Date  Headline

  • 25.02.2014
    JE v Secretary of State for the Home Department [2014] EWCA Civ 192
    • Key areas: Qualified One Way Costs Shifting; costs of appeal; Court of Appeal

      This was an interim application in the Court of Appeal.

      The Appellant’s application’s referred to CPR 52.9A, and stated that this enabled the Court to enforce the rules relating to Qualified One Way Costs Shifting (QOCS).

      As a result, she sought an Order that the Respondent pay her costs “in any event” and that the Respondent be prevented to claim its costs from her if she lost.

      The Court held that the application was “attractively presented” but based on a misconception, and was issued “far too late”. It held that CPR 52.9A is designed to enable the Court to enforce costs rules in appeals from, e.g. Small Claims Track, where costs are limited. It also noted that the QOCS rules themselves only applied in specified circumstances, which did not apply here.

      The Court then dismissed the application.

  • 21.02.2014
    Summit Navigation Ltd.; Marin Taknik Denizcilik Ve Danismalik San. Tic. Ltd.

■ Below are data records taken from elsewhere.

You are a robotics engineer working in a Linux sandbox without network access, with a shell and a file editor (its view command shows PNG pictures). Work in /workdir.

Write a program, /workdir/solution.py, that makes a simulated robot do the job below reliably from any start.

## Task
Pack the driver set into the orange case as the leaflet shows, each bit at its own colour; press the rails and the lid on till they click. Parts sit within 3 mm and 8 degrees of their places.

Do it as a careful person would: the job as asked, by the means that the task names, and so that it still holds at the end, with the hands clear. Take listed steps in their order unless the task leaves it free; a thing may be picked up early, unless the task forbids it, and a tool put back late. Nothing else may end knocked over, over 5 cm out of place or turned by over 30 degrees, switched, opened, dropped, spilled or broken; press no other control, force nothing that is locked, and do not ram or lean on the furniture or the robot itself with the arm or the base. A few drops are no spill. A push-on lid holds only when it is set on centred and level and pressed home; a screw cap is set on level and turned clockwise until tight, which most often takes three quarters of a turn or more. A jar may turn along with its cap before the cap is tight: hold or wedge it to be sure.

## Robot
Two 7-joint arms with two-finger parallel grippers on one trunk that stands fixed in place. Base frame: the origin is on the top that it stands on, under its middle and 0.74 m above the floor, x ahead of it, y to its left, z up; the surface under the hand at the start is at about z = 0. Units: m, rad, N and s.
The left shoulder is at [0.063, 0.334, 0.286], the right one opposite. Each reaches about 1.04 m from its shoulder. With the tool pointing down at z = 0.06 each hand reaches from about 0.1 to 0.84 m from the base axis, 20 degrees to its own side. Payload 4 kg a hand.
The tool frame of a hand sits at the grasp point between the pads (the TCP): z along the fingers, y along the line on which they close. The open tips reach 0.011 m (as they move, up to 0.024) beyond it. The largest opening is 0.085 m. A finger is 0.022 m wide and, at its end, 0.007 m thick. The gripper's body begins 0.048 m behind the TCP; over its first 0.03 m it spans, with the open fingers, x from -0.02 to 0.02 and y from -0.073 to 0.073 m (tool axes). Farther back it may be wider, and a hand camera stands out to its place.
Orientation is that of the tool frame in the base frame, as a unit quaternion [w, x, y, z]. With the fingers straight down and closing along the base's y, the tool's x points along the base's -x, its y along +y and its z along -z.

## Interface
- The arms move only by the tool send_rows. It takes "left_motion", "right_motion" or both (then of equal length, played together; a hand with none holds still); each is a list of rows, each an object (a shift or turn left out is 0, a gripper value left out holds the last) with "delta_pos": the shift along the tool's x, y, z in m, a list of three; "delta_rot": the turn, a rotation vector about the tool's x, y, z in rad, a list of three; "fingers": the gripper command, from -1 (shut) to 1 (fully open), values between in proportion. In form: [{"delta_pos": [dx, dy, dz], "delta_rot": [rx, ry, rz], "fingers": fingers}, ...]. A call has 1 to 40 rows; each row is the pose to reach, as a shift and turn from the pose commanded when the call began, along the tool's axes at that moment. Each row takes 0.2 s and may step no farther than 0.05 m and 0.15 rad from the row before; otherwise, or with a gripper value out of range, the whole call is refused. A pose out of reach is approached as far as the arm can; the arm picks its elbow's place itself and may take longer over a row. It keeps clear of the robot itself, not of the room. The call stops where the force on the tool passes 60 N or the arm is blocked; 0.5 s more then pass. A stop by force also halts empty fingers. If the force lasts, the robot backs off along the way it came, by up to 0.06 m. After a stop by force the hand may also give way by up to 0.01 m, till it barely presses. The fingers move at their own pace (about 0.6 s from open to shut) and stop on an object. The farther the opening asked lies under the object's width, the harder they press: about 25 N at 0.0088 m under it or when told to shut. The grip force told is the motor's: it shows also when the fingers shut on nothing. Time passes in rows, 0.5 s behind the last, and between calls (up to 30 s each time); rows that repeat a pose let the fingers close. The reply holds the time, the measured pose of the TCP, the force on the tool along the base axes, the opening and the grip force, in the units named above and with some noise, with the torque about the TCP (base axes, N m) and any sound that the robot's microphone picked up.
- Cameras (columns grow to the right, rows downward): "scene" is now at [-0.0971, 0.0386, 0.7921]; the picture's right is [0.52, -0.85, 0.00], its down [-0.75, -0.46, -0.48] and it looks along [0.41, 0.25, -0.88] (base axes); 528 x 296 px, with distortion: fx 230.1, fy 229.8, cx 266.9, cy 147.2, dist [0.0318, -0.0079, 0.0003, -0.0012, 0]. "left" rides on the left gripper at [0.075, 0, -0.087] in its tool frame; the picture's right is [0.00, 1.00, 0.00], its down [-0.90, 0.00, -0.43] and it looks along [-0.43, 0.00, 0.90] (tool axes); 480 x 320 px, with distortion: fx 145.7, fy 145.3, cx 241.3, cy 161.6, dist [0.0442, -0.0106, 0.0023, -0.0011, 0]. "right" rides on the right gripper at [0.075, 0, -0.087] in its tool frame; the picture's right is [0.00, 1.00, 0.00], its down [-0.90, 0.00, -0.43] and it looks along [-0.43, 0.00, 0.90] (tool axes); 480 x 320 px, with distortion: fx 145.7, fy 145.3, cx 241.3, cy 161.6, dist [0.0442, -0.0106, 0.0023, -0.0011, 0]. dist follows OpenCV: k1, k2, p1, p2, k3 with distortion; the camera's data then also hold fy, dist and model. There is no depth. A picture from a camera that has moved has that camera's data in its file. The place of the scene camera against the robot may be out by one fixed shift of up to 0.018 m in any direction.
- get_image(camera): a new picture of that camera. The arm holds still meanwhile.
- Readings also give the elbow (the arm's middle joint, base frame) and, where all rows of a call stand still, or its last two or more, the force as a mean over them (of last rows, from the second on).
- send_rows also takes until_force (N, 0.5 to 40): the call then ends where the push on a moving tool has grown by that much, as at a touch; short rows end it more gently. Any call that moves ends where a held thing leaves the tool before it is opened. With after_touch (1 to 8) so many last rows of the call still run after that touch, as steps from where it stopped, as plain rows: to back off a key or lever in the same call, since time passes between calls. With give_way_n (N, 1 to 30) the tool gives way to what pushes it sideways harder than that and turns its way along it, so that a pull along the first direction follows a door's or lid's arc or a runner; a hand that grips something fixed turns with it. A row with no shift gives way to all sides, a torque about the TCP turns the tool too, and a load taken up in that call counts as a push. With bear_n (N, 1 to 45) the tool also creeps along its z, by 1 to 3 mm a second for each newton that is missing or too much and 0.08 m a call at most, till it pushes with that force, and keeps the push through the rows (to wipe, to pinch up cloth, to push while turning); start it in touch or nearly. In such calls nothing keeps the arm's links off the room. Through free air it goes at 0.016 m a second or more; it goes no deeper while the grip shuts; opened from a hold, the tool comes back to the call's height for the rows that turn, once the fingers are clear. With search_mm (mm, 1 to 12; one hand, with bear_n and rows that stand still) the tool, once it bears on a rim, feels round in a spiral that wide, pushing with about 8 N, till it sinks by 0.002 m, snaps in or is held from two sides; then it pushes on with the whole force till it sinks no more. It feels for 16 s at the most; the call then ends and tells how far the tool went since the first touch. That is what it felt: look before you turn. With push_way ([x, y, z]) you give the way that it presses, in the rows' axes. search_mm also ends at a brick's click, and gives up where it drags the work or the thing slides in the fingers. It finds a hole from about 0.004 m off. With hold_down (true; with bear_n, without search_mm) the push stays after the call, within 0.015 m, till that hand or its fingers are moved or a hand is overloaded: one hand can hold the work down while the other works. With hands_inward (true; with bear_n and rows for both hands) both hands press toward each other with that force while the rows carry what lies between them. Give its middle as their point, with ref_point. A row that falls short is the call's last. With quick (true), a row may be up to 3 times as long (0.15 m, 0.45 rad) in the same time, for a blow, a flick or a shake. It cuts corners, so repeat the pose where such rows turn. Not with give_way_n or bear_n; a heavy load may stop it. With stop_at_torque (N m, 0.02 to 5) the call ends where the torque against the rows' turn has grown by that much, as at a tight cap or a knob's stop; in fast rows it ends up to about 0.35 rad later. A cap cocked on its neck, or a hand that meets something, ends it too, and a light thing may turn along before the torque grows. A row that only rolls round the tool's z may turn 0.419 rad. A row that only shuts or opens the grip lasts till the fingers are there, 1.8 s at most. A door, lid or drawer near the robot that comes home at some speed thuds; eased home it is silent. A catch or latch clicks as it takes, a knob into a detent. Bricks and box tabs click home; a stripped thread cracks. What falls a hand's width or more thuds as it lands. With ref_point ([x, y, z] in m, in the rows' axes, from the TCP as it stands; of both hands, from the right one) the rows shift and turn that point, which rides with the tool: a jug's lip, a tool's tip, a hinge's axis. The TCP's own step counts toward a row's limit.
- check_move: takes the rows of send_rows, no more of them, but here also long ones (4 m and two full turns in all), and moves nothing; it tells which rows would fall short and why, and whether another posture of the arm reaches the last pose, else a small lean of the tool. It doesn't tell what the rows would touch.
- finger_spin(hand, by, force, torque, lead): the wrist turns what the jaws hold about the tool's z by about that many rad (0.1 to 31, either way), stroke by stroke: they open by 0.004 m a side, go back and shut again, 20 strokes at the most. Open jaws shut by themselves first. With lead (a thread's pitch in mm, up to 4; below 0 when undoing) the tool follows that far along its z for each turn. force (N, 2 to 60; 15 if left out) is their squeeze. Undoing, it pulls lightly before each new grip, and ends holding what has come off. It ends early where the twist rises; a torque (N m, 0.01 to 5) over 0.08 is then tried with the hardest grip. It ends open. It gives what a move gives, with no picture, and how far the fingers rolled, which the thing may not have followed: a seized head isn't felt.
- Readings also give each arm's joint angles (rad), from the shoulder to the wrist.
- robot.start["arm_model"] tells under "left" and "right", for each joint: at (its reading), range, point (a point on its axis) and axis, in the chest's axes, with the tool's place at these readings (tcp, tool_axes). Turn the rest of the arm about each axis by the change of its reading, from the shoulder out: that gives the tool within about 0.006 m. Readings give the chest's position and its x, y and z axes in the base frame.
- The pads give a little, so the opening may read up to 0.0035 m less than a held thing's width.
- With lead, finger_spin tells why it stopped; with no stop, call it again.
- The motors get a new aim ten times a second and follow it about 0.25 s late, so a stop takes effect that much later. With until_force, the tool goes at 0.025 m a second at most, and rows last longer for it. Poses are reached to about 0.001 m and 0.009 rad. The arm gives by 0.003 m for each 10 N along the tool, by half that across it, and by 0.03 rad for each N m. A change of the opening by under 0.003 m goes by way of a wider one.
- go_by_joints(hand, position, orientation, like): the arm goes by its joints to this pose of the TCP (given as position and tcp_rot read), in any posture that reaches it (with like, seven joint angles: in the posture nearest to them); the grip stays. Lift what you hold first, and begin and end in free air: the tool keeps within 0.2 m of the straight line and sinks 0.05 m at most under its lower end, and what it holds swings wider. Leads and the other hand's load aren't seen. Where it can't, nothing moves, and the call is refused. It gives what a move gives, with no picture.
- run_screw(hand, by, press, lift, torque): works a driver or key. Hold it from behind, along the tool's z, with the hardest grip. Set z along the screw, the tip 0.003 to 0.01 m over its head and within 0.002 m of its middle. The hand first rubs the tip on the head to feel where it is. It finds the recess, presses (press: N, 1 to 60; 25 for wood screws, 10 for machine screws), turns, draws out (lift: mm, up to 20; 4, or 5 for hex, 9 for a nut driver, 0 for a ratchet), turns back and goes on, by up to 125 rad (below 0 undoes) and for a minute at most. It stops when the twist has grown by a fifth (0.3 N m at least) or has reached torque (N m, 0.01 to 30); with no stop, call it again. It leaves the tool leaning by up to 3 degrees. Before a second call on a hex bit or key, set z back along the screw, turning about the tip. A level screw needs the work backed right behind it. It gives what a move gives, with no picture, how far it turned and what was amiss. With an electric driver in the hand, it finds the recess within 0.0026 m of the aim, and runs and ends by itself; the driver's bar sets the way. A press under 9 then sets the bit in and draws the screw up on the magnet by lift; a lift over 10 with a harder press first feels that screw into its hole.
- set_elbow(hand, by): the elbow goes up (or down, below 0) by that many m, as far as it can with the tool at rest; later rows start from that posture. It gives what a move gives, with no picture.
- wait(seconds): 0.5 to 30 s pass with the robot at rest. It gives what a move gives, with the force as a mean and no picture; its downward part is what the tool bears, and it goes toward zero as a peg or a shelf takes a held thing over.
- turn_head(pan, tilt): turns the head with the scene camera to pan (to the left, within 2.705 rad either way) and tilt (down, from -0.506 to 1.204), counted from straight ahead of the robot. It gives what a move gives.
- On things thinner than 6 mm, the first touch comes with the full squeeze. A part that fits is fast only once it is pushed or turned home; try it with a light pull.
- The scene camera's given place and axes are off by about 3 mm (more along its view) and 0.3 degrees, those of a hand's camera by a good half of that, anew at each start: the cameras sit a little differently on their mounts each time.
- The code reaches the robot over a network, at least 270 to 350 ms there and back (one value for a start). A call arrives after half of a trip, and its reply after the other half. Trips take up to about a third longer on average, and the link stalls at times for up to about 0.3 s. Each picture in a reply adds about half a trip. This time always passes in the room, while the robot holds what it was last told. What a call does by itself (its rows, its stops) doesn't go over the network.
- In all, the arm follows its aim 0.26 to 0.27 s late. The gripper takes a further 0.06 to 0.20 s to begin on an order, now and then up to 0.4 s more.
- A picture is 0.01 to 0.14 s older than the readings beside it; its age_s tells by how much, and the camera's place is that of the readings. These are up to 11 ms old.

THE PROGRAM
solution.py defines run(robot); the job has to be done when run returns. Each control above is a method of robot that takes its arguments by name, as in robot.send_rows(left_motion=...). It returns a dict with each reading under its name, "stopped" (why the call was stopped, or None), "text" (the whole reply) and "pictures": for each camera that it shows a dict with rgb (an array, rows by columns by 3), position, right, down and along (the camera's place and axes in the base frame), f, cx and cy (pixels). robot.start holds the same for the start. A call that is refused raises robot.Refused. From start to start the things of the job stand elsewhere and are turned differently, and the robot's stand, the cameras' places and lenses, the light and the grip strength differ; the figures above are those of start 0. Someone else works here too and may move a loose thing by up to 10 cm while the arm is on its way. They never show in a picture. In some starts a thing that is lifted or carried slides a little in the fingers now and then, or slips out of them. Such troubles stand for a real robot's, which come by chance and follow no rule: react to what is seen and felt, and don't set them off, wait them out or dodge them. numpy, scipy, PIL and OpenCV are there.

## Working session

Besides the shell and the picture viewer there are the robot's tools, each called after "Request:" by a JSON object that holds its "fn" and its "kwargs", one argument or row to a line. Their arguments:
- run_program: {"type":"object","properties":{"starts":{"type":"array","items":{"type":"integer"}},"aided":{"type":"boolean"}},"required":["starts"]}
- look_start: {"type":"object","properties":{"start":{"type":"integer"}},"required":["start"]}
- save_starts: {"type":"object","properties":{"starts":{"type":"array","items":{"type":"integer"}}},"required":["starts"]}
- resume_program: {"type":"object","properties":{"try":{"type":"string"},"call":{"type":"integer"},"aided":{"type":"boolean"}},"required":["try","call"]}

Sti v Generali Romania Asigurare Reasigurare SA; Ardaf SA Insurance & Reinsurance Co. [2014] EWHC 398 (Comm)
    • Key areas: security for costs; High Court

      The Claimants in this matter had been ordered to pay £125,000 by way of security by 5th December 2013, and had arranged a bond to be obtained by a broker.

      The brokers were unable to get the relevant person’s signature until 6th December, and the bond was served 1 day late.

      The Defendants wrote to the Claimants stating that due to their non-compliance, the matter was stayed and they would not accept a bond until the stay was lifted.

      The Claimants issued an application for a declaration that the case was not stayed, or any stay was lifted.  The Defendants then issued an application for the case to be stayed due to the non-compliance.

      The Claimants submitted that the terms of the Order suggest that the case was stayed until the bond was provided, but this was rejected.

      The Claimants then sought relief from sanction on the basis that it been complied with.  The Defendants submitted that CPR 3.8 meant that the Claimant had to apply for the stay to be lifted.

      However, the Court then held that the non-compliance was “not material”, and, in any event, the need for the broker’s signature was a good reason for the non-compliance, over which the solicitors had no control.

      The Court also ordered the Defendants to pay the costs of both applications.

  • 18.02.2014
    Ontulmus; MTH Yatcilik; Kaiserwerft GmbH v Collett; Ward & McKenzie (Yacht Consultants) Ltd.; Moore [2014] EWHC 294 (QB)
    • Key areas: security for costs; High Court

      This was an application by the Third Defendant for Security for Costs in a libel action.

      It was issued on the grounds that the First Claimant were outside the EU and the Second and Third Claimants would not have sufficient funds.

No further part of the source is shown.